Re: editor's note on the navigator property

> On Jul 17, 2017, at 6:42 AM, David Singer <singer@mac.com> wrote:
> 
> I don’t understand this editor’s note in the draft:
> 
> "the doNotTrack property which now appears to be useless”
> 
> Why is it useless?  It computes the header that would be sent to the domain of the requestor. The result is impacted by (at least):
> 
> a) the user’s general preference
> b) whether there is a web-wide exception that I have requested and been granted (ok, this is something I both should know and could verify in other ways)
> c) whether I am embedded in a site that has requested a site-specific exception that includes me (OK, I could try to confirm the duplet formed by the top-level browsing context and me, and confirm that exception, but what a hassle)
> 
> There are (at least) these three to check, and I don’t believe a script has any other way to get (a).
> 
> What am I missing?

The doNotTrack property originally contained the user's general preference.

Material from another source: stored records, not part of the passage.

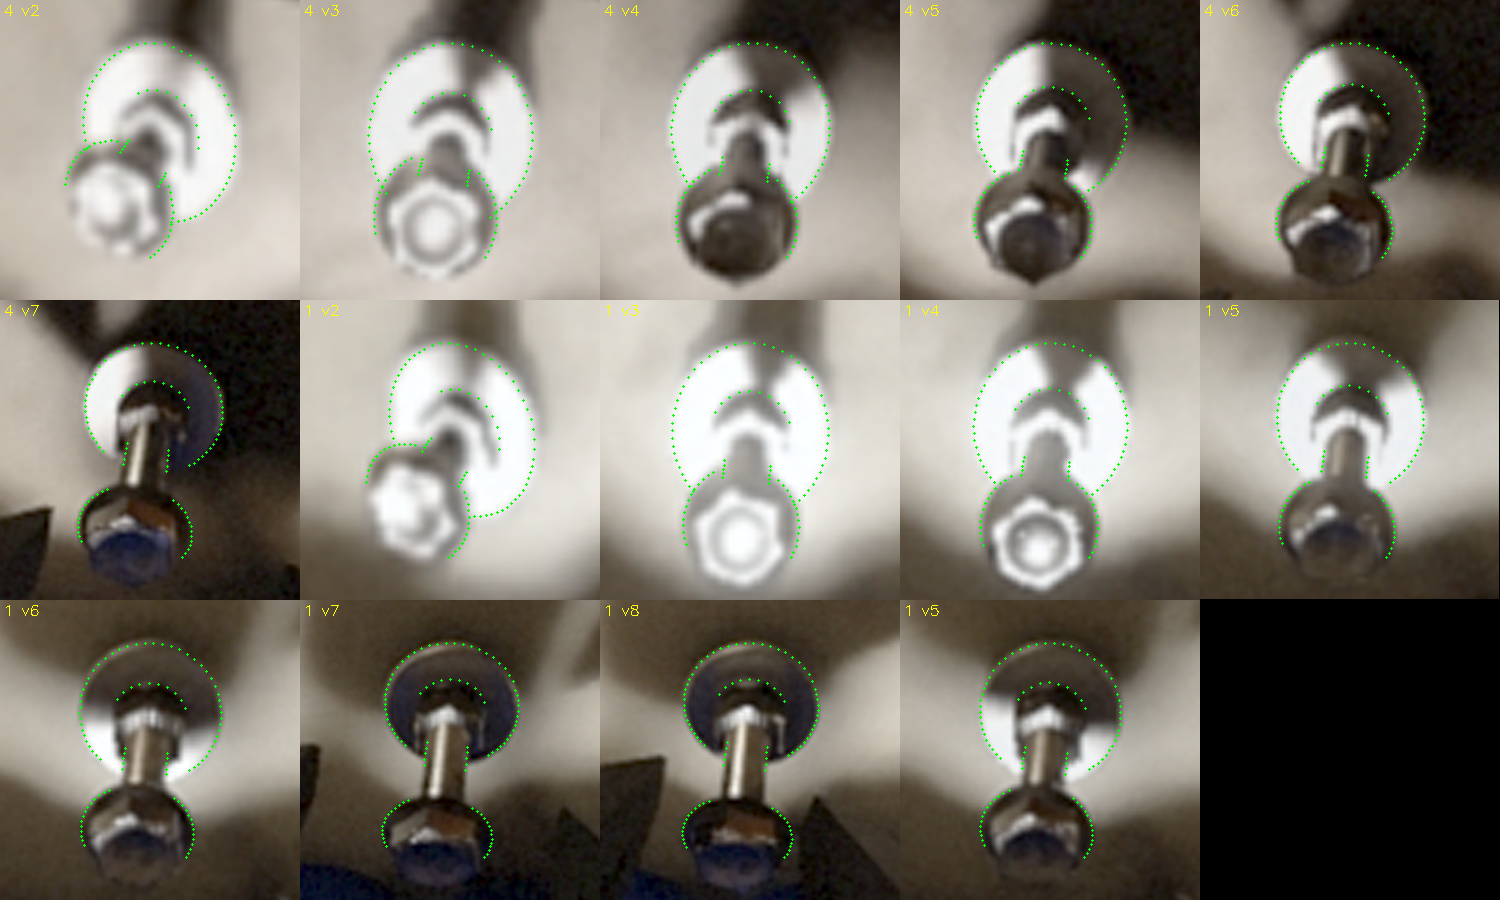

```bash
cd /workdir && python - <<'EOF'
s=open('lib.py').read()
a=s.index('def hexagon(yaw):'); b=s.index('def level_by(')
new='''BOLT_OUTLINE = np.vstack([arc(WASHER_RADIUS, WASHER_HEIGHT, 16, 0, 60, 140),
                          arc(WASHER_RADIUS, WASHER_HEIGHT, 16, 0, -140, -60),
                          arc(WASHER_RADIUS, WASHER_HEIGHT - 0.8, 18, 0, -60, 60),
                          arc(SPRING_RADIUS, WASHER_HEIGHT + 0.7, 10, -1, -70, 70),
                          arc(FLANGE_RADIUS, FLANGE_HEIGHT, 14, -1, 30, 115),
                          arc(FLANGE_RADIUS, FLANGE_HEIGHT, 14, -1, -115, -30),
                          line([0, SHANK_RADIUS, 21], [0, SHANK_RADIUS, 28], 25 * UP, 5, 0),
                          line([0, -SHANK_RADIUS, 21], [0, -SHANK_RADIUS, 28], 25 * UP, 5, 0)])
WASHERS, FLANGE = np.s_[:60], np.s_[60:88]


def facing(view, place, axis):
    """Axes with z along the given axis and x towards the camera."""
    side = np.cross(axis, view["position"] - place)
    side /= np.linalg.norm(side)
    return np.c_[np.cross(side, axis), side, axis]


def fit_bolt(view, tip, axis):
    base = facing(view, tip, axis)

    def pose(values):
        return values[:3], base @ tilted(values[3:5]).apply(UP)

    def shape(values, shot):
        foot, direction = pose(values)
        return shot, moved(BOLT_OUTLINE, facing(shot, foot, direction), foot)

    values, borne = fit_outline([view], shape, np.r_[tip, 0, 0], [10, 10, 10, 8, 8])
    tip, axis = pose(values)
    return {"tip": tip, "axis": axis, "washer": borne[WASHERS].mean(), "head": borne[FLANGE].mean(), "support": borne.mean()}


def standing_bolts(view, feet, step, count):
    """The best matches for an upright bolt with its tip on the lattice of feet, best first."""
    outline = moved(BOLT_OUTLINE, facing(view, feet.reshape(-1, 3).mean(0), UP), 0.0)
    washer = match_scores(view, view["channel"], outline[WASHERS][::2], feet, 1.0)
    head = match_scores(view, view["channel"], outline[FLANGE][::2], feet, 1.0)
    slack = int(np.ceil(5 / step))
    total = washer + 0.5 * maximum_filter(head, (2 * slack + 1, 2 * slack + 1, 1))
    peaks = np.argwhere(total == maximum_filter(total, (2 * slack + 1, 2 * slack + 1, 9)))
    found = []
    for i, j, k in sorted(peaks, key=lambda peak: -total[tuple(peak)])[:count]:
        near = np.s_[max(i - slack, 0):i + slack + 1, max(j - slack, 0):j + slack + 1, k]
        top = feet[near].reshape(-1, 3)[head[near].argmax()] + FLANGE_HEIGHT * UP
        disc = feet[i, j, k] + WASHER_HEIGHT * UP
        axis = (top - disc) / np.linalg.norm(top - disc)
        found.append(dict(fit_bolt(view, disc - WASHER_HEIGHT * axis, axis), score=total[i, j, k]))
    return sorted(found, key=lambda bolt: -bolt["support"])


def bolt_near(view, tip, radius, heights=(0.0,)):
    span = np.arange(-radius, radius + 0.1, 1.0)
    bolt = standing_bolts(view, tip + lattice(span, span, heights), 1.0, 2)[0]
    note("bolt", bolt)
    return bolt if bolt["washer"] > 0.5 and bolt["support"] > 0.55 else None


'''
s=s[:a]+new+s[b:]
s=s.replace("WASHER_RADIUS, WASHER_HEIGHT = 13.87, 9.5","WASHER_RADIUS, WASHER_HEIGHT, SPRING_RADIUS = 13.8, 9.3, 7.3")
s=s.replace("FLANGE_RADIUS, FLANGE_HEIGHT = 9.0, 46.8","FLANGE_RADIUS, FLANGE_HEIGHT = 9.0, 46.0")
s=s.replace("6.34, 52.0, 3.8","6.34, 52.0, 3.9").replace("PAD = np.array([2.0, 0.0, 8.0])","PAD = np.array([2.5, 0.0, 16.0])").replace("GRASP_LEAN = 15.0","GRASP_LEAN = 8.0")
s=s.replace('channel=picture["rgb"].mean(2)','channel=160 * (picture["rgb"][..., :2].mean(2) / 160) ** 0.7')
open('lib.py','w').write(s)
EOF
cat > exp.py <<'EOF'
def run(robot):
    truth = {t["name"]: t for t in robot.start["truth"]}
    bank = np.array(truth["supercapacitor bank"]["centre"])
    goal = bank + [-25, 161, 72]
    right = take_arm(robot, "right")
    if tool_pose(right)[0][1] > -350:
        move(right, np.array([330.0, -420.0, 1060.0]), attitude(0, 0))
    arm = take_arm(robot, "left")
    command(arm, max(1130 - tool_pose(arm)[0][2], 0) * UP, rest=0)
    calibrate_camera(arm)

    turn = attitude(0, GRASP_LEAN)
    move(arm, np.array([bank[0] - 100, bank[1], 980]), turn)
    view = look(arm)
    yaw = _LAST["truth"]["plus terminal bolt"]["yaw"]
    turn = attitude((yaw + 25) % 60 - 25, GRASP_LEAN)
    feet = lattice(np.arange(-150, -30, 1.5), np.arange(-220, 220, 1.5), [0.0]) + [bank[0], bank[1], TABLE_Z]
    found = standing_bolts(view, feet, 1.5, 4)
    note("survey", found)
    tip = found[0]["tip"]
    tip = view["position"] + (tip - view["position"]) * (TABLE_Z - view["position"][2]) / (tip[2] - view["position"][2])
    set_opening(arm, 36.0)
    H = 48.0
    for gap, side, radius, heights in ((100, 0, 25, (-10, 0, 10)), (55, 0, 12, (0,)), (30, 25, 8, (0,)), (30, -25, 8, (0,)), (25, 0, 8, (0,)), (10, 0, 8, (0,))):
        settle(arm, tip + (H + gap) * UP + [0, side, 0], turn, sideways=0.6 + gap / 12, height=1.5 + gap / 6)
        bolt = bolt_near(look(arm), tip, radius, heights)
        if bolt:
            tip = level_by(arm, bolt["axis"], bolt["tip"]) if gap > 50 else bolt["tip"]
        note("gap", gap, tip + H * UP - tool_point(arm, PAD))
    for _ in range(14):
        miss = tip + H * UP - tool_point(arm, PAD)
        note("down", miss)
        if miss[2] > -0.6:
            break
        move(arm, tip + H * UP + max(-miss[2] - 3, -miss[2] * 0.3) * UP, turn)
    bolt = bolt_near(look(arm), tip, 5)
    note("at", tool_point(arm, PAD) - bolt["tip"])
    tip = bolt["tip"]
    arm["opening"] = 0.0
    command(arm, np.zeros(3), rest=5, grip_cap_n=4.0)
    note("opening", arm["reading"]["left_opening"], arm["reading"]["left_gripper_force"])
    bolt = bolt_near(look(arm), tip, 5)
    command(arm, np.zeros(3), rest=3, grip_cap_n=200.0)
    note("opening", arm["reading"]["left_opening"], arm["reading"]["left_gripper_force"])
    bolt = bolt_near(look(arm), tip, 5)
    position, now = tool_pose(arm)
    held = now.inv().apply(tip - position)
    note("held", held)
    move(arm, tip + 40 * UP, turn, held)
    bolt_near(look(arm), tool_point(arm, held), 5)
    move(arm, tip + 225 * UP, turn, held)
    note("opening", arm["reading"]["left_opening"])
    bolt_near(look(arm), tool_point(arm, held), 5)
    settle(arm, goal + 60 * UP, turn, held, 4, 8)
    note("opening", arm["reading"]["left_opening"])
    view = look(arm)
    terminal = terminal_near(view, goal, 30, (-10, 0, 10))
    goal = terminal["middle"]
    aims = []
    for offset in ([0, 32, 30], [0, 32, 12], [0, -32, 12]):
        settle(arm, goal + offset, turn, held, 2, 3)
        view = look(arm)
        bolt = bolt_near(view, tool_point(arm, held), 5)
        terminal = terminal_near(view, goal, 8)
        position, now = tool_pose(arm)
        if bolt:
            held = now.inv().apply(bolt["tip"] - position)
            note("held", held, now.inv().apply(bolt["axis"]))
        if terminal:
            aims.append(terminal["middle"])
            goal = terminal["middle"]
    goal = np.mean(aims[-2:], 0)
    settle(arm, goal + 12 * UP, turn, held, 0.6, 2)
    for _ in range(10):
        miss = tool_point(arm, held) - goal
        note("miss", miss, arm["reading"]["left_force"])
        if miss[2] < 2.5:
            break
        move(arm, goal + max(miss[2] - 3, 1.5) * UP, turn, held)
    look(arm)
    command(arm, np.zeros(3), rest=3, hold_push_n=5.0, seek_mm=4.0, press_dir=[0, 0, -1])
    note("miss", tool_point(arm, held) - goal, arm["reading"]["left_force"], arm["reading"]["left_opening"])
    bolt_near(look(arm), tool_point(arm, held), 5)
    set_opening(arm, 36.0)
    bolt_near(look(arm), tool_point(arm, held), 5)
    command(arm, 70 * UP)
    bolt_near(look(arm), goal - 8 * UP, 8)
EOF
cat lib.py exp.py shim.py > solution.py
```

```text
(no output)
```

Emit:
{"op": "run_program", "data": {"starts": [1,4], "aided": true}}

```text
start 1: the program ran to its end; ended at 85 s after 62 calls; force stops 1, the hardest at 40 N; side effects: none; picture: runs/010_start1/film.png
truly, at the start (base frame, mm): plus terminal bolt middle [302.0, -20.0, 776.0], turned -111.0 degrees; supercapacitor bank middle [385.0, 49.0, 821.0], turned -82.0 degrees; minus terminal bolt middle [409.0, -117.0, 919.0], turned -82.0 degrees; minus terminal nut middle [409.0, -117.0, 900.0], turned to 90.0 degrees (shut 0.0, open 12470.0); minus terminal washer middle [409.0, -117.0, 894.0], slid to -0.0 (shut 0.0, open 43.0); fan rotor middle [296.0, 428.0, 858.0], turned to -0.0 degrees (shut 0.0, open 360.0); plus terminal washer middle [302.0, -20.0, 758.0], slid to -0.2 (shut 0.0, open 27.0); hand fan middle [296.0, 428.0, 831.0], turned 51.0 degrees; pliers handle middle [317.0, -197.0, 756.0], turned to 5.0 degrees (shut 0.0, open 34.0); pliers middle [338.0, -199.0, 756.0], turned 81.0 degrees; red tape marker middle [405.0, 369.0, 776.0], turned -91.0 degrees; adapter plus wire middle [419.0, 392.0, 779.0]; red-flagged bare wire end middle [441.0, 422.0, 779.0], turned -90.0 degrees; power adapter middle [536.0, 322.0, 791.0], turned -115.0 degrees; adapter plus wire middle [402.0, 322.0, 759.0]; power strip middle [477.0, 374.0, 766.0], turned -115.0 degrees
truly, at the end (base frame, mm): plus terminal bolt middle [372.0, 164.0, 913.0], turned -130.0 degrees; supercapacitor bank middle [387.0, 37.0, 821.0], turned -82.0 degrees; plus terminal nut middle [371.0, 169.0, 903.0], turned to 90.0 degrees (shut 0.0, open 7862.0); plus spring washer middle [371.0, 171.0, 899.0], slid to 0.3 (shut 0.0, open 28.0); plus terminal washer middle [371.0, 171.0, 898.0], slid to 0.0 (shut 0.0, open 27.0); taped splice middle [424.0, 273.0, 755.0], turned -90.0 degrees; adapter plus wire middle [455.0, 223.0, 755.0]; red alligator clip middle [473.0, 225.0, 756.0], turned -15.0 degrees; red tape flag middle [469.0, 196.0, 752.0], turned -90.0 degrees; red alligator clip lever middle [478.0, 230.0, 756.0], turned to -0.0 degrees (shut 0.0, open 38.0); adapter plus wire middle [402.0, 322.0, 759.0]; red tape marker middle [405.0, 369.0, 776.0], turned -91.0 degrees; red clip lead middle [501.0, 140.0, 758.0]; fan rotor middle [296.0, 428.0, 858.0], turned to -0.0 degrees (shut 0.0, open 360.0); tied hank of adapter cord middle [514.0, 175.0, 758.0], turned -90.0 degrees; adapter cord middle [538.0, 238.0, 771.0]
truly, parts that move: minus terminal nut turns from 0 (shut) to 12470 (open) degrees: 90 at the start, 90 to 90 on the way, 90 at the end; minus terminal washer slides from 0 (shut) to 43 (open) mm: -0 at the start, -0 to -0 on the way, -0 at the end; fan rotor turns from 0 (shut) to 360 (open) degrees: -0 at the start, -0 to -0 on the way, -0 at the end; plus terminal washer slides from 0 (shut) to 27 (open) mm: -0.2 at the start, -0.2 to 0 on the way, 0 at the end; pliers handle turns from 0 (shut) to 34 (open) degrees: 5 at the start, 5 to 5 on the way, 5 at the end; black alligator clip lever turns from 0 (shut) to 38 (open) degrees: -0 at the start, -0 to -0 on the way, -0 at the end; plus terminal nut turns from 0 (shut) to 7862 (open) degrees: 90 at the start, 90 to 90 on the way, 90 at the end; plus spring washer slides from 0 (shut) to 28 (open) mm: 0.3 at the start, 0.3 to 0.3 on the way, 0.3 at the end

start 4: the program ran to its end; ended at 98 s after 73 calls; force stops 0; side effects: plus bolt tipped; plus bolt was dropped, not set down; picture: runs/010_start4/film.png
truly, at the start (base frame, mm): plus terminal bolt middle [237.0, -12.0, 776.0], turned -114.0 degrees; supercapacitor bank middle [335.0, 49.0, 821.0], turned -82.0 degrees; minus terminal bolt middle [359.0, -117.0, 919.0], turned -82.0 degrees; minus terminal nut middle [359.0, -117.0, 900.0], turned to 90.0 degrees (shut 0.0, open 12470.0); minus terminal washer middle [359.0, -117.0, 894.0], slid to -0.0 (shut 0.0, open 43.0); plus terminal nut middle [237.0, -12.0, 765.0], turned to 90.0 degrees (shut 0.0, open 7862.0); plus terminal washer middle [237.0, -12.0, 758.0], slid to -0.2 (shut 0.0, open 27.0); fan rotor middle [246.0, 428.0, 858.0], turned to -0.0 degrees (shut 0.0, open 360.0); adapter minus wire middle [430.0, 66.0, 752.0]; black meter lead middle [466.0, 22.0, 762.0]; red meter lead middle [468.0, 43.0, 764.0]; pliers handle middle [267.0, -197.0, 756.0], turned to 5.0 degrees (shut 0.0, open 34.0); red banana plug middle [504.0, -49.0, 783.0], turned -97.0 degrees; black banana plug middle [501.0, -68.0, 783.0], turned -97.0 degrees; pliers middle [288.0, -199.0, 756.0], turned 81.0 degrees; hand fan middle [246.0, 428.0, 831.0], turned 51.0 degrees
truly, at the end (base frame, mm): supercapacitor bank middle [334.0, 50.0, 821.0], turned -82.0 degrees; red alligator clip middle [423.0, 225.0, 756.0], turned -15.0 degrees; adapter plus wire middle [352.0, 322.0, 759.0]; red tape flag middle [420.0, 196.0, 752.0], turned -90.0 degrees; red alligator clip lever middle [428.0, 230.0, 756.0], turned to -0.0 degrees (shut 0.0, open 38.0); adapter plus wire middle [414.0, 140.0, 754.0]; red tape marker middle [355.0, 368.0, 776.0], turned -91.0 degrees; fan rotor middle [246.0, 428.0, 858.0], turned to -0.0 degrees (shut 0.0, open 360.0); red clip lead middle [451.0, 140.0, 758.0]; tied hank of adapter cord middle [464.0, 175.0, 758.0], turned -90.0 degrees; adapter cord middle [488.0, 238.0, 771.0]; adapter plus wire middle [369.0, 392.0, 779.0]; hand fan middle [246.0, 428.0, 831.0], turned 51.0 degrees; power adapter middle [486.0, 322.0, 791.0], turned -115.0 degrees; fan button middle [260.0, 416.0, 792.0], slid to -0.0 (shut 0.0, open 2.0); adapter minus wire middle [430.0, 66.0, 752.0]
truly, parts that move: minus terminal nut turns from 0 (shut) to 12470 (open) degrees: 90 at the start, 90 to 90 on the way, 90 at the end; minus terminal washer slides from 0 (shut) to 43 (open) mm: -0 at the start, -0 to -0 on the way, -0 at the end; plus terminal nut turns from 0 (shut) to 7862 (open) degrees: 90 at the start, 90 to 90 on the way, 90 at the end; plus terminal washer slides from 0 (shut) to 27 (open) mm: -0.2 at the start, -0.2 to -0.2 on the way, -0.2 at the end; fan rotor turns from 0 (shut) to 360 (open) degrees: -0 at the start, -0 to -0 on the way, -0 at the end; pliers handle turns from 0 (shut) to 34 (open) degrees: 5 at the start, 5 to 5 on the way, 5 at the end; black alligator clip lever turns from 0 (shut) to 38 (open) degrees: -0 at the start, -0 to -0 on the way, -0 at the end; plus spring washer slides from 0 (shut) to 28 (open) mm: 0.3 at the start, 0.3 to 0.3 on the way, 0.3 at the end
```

Later it was changed to be a dynamic value based on what DNT value would
be sent to the document's domain.  The problem is that the DNT value sent
to a given domain might be site-specific, so it depends not only on the
document's domain but also the context in which the domain is referenced.

In order to be useful to scripts, the value should be defined with respect
to the tuple [context, target]:

  context = top-level browsing context (if the document is within an iframe)
  target  = current browsing context (domain of the effective script origin)

and then it would be usable for things like scripts within iframes.

In any case, the definition needs to be improved so that this
is clear to browser developers expecting to implement the property.
Also, we should note that the property might only be set when the
browsing context is loaded, so don't expect it to change immediately
after calling the storeException API.